Monitors around the venue could be connected to cameras that recognize people who have provided their photos, and greet them with personalized session recommendations based on the information provided during registration.
Privacy concerns are on everybody’s mind when it comes to tech that analyses personal data such as images and other identifying information. Therefore, the protection and integrity of data should be one of the main concerns when implementing any big data or AI-powered tool.

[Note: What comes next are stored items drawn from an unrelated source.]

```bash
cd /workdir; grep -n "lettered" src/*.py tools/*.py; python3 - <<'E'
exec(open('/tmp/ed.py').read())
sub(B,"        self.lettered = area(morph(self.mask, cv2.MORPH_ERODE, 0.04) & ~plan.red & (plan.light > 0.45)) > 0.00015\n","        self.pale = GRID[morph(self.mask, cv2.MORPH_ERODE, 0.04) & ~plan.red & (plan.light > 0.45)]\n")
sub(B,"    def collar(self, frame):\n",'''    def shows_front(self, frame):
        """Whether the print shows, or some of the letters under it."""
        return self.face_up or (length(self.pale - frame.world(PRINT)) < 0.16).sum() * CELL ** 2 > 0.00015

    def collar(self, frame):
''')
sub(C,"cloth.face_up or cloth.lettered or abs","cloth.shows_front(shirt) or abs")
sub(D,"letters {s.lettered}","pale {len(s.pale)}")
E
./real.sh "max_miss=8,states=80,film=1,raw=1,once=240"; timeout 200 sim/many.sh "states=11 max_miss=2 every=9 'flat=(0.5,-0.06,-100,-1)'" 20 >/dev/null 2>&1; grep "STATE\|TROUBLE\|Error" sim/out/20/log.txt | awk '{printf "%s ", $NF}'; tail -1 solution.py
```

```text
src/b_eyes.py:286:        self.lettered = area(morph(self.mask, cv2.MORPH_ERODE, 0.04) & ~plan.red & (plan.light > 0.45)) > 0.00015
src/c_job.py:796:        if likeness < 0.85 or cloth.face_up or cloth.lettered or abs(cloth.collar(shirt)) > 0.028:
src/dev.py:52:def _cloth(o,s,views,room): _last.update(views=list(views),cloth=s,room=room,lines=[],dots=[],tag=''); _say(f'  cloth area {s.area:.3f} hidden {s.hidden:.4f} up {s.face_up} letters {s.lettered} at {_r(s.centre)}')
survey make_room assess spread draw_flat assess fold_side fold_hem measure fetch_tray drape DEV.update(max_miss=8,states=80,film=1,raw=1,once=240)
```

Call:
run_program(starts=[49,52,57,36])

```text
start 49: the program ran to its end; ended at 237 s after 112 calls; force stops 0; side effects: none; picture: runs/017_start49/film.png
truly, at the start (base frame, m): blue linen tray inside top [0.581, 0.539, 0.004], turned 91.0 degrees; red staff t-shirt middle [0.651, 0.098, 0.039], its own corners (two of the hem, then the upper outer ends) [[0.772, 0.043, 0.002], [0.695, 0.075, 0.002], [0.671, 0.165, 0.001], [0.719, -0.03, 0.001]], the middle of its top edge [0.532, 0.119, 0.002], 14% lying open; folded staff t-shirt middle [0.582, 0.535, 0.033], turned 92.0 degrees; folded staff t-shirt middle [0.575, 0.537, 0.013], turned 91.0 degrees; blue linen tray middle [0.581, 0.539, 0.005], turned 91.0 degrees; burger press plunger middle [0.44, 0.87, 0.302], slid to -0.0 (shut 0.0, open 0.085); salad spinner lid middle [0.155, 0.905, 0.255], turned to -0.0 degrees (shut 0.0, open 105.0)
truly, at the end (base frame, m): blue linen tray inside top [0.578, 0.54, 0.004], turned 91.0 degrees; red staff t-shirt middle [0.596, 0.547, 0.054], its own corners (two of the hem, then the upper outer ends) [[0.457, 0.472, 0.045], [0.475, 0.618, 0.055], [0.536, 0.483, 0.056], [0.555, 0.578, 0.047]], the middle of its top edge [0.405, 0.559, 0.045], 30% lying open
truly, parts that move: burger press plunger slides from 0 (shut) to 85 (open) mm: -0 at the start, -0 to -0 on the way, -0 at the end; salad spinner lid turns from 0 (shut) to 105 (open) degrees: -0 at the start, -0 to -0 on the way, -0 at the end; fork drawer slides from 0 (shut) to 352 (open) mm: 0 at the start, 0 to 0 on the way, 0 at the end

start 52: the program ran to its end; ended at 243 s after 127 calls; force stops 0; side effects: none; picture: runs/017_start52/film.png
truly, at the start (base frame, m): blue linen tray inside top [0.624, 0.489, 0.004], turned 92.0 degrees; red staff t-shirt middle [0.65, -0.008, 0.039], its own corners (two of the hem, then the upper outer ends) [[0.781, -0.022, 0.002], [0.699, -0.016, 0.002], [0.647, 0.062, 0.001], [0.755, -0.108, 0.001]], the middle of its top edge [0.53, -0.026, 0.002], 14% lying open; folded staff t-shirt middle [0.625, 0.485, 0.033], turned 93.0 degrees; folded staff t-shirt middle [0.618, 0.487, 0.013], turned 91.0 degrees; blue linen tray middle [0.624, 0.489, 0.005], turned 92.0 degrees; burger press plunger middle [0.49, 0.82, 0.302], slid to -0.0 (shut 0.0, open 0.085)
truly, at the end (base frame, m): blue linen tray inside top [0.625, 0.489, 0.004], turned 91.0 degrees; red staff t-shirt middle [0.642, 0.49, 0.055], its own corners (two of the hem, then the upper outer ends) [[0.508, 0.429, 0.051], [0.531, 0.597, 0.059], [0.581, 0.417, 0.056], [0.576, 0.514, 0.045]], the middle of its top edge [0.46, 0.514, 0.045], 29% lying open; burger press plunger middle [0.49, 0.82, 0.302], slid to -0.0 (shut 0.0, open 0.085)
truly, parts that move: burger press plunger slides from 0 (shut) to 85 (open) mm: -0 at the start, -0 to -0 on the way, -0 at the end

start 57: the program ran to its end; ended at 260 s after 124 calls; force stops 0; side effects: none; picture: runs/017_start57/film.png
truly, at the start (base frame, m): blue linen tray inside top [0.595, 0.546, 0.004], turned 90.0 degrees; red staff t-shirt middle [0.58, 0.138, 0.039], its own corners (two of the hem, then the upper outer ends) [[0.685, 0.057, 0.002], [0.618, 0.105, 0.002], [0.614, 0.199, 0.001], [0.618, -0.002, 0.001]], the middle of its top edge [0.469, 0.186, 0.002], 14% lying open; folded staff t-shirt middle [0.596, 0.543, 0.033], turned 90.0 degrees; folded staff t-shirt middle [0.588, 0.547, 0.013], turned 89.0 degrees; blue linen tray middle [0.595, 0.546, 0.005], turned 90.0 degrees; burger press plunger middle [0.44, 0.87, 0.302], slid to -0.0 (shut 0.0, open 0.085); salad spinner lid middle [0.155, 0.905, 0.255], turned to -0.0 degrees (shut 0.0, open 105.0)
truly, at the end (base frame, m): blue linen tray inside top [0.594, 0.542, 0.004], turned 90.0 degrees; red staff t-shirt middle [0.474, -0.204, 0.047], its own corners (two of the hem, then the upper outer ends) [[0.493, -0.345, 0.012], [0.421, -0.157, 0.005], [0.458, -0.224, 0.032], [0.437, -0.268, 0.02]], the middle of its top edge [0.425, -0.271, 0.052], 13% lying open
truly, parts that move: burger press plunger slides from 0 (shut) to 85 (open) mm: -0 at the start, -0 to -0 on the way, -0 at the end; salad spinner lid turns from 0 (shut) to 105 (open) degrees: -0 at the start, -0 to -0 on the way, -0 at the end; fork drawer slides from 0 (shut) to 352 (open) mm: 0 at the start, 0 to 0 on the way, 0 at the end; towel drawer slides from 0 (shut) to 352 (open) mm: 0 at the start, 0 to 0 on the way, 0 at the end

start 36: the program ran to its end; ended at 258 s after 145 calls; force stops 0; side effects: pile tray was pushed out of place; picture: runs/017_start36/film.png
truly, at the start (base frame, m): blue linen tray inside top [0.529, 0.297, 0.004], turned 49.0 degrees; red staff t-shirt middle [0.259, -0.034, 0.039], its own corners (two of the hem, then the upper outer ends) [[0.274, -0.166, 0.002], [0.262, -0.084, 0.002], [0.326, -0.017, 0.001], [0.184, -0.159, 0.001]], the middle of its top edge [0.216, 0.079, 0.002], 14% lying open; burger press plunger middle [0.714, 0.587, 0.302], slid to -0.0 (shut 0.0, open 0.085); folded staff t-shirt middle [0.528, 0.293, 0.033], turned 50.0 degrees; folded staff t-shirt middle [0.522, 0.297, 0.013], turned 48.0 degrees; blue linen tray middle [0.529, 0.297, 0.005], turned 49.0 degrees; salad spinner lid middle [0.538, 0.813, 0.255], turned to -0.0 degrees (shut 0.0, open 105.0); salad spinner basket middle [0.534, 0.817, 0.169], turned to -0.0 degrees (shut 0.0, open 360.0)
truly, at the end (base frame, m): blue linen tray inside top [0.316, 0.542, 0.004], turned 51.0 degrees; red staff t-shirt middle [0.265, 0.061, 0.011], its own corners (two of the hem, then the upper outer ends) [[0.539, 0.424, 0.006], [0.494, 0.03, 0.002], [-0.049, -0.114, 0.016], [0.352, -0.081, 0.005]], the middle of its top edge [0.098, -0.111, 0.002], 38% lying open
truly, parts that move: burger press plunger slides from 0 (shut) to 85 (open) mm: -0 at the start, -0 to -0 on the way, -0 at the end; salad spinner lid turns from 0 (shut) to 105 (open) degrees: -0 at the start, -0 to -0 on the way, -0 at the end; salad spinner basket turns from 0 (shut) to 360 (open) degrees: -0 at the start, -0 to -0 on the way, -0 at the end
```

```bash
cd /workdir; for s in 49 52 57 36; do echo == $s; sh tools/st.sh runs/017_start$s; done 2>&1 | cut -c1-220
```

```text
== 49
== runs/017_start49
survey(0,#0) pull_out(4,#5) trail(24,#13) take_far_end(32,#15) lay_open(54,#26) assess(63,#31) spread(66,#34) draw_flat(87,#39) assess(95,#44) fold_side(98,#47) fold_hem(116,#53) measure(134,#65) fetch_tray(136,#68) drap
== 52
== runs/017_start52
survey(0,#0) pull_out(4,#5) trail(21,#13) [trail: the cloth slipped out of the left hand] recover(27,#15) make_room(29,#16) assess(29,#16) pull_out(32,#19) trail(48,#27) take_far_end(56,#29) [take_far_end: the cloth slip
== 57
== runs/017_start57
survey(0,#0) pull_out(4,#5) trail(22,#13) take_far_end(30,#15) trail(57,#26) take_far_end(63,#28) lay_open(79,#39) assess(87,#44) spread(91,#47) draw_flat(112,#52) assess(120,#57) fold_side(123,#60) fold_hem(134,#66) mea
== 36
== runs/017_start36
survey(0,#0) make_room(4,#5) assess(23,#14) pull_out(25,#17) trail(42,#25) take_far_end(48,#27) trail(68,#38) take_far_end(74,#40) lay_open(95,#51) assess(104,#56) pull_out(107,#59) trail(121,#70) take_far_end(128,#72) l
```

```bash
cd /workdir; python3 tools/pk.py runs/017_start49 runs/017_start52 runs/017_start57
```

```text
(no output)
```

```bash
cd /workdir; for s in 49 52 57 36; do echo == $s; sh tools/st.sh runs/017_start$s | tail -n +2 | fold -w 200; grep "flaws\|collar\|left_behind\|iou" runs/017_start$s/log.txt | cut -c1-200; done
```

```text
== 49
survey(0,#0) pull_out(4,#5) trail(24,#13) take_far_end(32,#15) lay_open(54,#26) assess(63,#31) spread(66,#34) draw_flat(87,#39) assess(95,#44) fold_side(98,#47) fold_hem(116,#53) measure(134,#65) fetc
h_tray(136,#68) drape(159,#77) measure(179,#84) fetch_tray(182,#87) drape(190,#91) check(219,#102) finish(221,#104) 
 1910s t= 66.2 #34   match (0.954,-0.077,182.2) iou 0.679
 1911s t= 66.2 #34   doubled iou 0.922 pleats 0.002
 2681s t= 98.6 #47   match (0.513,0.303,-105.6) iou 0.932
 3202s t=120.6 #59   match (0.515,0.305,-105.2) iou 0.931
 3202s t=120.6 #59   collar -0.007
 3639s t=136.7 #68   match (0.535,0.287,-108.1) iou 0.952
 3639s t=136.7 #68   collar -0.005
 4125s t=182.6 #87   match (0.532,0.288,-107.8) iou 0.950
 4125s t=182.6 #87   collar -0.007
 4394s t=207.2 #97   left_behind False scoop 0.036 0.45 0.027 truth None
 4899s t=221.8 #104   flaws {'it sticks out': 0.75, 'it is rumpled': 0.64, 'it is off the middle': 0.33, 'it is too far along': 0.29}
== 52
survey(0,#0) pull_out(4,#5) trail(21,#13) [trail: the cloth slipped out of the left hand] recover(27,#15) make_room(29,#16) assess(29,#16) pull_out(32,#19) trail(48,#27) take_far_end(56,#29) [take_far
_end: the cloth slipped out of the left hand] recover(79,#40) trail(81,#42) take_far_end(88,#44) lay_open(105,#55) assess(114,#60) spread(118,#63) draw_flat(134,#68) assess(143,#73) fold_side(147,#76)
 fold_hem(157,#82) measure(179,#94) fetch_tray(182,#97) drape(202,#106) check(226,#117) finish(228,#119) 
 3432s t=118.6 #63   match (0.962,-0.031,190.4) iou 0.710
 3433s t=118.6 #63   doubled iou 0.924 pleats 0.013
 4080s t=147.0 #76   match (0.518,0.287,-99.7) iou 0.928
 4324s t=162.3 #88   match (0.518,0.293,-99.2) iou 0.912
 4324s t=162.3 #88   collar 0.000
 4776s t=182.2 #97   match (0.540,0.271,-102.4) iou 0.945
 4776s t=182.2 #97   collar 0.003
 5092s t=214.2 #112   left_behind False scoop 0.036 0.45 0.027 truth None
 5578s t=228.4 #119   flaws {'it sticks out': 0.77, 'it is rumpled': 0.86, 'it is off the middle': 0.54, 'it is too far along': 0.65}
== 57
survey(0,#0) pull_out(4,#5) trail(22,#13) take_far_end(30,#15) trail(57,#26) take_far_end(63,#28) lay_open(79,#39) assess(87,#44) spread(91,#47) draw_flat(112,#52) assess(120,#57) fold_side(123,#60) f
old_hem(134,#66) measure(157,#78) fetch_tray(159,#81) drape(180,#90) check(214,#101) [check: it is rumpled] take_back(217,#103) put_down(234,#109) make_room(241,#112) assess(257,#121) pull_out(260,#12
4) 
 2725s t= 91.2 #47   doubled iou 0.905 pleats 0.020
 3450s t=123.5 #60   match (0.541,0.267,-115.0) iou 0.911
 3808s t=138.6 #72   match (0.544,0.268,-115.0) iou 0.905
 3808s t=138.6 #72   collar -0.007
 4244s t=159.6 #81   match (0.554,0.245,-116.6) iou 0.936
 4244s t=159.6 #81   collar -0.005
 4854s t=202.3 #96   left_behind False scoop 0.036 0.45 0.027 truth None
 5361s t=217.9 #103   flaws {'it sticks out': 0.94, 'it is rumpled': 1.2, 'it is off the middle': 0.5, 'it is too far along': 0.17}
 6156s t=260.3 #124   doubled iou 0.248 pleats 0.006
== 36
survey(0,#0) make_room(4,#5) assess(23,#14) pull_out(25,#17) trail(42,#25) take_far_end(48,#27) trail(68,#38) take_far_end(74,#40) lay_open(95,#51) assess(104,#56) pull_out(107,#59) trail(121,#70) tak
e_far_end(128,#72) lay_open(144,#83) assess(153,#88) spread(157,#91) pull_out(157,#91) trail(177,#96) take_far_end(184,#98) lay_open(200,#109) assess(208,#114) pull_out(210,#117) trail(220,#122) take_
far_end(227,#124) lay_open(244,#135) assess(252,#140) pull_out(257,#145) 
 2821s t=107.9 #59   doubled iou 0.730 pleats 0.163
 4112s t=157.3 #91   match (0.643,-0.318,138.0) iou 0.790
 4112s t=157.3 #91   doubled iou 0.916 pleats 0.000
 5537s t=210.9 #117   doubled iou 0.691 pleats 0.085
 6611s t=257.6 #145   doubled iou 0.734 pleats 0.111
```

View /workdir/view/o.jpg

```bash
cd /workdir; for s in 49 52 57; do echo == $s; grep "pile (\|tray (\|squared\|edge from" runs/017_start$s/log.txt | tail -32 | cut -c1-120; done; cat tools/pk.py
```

If you use a well-established provider like Zenus, their analytics service does not extract identifiers (e.g., biometric faceprints). Rather, they perform high-level analyses to compute aggregate statistics, such as average happiness. There are no privacy implications, and therefore explicit opt-in is not required in most regions for this type of data generation. Nevertheless, in the name of transparency, you might want to inform your attendees that facial analysis cameras are in operation and that they are being used to measure engagement.
For applications that require facial recognition and identification, providers who implement privacy by design can ensure the protection of your attendee information. To this end, data separation is key. Zenus, for example, sees the person’s picture and registration number, but not their name, email address, or any other identifying information.
Event attendees generate a large amount of data; by using computer vision, facial analysis and artificial intelligence, event organizers can now make sense of this data, detect patterns, and gain insights that can be used to improve the event in real-time and over time.
Facial analysis technology that uses computer vision-powered data, can offer the event planner a lower cost tracking solution with a very high accuracy level and a robust way to simultaneously gather sentiment data from a crowd.
But to make the most of these (still new) technologies, it is a good idea to do a little research and pick the right vendor: one with experience in the event industry and a good reputation regarding data protection.